Dass die Österr Holzhandelsusancen als Handelsbrauch gelten, hätte an sich die beklagten Partei, die sich darauf berufen hat, nachweisen müssen (Kramer in Straube 3. Auflage Rz 30 zu § 346 HGB; 1 Ob 2024/96w). Da zu dieser Tatsache keine Beweise aufgenommen wurden (und mangels zweckdienlicher Beweisanbote der beklagten Partei auch nicht aufgenommen werden mussten), ist für die Geltung der österr Holzhandelsusancen als Handelsbrauch nur der Umstand verwertbar, dass beide Vorinstanzen die Anwendbarkeit der Holzhandelsusancen unabhängig von einer rechtsgeschäftlichen Inkraftsetzung (die an sich auch bei bloßen Usancen notwendig wäre: vgl Kramer aaO, Rz 7) unterstellten, allerdings mit der Einschränkung, dass dies (grundsätzlich) nur für den Holzhandel, also nicht für den streitgegenständlichen Werkvertrag (die Trocknung von Holz der klagenden Partei) gilt. Dass das keine den Obersten Gerichtshof bindende Feststellung, sondern das Ergebnis einer (nach Ansicht der beklagten Partei verfehlten, im Rahmen der rechtlichen Beurteilung korrigierbaren) Auslegung der ÖHHU sei, trifft nicht zu.
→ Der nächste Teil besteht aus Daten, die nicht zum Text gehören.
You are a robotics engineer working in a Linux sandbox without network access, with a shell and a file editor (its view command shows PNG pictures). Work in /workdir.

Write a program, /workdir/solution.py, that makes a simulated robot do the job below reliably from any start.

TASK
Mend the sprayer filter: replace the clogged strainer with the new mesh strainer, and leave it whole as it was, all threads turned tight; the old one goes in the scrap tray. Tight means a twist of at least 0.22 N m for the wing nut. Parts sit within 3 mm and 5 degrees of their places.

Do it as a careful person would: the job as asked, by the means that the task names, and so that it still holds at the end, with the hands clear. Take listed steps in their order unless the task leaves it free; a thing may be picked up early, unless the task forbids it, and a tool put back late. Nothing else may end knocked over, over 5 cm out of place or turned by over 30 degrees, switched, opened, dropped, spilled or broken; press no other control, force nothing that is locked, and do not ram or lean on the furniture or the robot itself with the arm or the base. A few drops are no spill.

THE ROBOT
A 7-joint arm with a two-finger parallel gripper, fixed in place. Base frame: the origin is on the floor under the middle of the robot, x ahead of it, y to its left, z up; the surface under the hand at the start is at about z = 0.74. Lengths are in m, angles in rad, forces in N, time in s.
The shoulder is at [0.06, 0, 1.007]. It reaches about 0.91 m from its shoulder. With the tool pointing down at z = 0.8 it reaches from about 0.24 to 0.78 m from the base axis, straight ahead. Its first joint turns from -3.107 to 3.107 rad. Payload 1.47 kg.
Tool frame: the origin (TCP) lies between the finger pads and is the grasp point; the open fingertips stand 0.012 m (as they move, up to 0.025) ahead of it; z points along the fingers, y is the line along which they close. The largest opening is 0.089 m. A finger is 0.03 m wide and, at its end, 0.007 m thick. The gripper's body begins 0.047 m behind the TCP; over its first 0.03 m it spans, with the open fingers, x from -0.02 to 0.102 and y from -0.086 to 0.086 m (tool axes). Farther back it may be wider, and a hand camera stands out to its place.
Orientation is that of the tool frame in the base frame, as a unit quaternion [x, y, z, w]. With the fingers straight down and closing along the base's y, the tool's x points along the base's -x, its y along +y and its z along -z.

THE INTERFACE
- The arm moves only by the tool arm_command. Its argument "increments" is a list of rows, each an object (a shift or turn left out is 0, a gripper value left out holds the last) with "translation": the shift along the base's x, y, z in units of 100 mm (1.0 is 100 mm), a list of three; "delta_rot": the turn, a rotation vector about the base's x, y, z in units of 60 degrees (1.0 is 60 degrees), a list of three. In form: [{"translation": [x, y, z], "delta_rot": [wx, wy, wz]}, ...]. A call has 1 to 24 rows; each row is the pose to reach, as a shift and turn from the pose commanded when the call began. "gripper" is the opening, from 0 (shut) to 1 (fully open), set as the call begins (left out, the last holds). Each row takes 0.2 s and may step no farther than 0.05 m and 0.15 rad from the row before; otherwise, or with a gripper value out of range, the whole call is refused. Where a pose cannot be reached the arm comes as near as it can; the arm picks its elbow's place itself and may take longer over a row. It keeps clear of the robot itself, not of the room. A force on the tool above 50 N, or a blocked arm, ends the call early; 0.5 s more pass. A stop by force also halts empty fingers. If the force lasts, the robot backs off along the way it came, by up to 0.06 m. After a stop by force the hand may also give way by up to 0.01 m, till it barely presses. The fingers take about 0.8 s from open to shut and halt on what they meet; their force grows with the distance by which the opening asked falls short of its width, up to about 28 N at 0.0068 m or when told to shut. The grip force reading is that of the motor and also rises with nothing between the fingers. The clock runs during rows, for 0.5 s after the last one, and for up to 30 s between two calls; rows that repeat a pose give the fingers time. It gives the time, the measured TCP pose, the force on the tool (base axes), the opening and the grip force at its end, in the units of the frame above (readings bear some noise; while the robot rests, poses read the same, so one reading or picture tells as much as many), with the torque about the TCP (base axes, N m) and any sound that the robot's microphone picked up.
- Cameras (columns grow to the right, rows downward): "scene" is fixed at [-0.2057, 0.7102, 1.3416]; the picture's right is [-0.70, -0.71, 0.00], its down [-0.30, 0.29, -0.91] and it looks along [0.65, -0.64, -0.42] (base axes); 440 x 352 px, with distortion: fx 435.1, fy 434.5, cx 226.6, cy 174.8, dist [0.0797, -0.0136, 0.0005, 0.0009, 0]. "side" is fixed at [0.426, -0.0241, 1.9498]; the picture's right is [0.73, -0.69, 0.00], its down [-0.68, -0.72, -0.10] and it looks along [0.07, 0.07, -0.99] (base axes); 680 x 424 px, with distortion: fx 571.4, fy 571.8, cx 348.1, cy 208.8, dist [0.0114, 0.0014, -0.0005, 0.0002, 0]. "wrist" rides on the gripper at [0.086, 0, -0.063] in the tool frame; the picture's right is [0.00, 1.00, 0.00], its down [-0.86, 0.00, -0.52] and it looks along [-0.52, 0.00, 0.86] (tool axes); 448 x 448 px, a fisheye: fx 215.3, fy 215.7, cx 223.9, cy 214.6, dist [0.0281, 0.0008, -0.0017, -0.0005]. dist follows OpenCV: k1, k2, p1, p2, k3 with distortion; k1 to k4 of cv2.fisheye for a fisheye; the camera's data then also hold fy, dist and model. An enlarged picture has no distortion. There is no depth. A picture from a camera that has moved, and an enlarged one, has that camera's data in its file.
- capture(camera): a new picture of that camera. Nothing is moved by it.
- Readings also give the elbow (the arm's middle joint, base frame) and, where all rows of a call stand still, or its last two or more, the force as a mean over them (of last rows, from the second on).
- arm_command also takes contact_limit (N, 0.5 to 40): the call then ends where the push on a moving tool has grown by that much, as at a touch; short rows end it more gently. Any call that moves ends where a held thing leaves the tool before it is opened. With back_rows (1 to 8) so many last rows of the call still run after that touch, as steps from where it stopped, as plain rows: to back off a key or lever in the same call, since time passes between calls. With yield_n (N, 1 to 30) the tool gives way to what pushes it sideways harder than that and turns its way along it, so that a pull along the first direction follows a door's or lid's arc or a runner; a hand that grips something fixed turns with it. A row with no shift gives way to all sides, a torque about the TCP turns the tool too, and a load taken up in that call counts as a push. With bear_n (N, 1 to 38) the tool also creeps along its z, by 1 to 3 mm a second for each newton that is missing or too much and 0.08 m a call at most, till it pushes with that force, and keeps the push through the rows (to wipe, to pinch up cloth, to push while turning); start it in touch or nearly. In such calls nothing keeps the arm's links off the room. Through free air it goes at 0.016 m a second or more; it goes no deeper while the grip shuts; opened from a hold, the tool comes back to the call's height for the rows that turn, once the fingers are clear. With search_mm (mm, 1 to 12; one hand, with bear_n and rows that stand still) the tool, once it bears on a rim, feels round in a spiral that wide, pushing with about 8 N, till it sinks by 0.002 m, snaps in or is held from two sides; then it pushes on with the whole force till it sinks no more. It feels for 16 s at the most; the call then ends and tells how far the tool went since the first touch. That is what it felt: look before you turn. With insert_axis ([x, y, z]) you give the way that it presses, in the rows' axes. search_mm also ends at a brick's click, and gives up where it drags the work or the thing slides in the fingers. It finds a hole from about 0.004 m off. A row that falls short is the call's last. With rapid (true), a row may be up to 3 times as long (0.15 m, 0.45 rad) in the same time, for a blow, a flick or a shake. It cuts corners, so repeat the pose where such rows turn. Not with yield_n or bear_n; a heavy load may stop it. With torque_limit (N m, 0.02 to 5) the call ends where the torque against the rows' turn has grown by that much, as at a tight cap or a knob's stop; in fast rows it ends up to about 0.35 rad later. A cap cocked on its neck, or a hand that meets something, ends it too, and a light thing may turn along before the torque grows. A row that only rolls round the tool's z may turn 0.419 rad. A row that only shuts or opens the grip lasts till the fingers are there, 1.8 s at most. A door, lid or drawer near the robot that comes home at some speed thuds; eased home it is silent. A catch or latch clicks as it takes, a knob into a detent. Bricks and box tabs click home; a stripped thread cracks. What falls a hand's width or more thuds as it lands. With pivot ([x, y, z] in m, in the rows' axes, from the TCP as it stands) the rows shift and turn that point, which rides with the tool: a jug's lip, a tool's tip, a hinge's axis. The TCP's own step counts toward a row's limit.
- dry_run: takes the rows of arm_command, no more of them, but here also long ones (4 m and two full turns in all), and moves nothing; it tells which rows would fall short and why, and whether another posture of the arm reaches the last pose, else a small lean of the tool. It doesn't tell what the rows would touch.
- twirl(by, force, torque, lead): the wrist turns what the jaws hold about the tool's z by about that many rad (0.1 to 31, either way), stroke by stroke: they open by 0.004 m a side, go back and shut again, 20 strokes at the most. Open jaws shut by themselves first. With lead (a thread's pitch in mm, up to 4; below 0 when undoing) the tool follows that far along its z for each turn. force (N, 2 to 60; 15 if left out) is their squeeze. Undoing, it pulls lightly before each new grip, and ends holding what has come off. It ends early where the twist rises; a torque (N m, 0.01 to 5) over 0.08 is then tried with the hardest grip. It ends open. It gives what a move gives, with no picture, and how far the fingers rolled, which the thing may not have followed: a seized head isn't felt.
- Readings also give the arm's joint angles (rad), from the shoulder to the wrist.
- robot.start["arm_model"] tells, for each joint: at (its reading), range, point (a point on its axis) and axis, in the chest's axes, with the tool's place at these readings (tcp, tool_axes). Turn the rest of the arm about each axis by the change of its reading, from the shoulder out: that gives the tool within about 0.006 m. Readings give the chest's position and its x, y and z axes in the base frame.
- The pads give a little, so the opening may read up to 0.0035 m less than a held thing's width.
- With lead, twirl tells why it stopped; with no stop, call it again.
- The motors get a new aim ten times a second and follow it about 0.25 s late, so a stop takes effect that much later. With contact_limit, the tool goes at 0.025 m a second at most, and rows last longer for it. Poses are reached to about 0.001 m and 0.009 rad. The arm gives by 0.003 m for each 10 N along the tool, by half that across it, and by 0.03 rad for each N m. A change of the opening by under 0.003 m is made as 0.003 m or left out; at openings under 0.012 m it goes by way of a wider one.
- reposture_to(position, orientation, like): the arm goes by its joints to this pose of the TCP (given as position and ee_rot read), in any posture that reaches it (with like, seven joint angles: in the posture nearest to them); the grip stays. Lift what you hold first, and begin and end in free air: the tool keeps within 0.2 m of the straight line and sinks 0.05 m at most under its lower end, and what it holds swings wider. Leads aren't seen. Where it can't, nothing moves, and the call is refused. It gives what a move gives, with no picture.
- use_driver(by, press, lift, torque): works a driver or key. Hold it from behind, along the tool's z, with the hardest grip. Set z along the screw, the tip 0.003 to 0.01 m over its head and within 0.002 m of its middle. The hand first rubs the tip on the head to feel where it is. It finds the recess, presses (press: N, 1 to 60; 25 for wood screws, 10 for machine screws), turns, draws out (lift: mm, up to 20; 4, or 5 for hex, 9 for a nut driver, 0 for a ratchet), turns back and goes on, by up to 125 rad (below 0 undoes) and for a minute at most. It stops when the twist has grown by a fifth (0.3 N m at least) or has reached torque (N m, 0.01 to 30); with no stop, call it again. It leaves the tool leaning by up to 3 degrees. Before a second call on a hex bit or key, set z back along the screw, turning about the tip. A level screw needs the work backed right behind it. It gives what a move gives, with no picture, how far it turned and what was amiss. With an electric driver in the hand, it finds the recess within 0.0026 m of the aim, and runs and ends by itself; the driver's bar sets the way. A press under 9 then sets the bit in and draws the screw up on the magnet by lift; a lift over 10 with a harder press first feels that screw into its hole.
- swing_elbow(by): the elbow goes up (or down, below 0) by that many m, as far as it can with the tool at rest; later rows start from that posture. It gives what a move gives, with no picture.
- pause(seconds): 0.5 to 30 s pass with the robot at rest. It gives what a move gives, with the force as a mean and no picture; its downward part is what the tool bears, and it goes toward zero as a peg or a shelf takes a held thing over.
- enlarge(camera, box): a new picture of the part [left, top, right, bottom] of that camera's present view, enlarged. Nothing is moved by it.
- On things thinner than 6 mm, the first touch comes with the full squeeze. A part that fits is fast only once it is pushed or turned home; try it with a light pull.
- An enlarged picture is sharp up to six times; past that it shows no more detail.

Notorisch könnte die Geltung der ÖHHU als Handelsbrauch (und zwar als ganzes Regelwerk, obwohl dies erheblichen Bedenken begegnet: Kramer aaO, Rz

7) nur nach Maßgabe der publizierten Gutachten der Bundeskammer der gewerblichen Wirtschaft sein, die besagen, dass diese Usancen "als Feststellung bestehender Handelsbräuche für den gesamten österreichischen Holzhandel anzusehen sind" (so das Gutachten vom 30. 6. 1981, RGp-Jdz 1156/81, zu 9 Cg 132/81 des LG Linz, enthalten in Folge 7 der vom Präsidenten des Handelsgerichtes Wien veröffentlichten Handelsbräuche in Österreich; idS auch das Vorwort zu den Österr Holzhandelsusancen, Wien 1985), also genau jene Einschränkung des Anwendungsbereichs vornehmen, von der auch das Berufungsgericht (aus welchen Argumenten auch immer) ausgegangen ist. Damit bleibt es im hier zu beurteilenden Fall dabei, dass der Nachweis für die von der beklagten Partei behauptete Tatsache fehlt, die als Handelsbrauch für jede Art des Holzhandels festgestellte sofortige Rügepflicht (§ 27 ÖHHU) gelte auch für die als Werkvertrag zu qualifizierende Lohntrocknung von Holz. Es stellt sich in diesem Zusammenhang, wie das Berufungsgericht ausführte, tatsächlich nur

eine nicht revisible Tatfrage. Dass der Entscheidung 6 Ob 546/90 =

RdW 1990, 405 = JBl 1991, 116 Gegenteiliges zu entnehmen wäre, trifft

nicht zu; dass dort die ausdrücklich festgestellte Geltung der ÖHHU für alle Geschäfte in Holz aller Art "auch" auf den Holzlieferungsvertrag der damaligen Streitteile bezogen wurde, war eine lediglich den Anlassfall erledigende Subsumtion.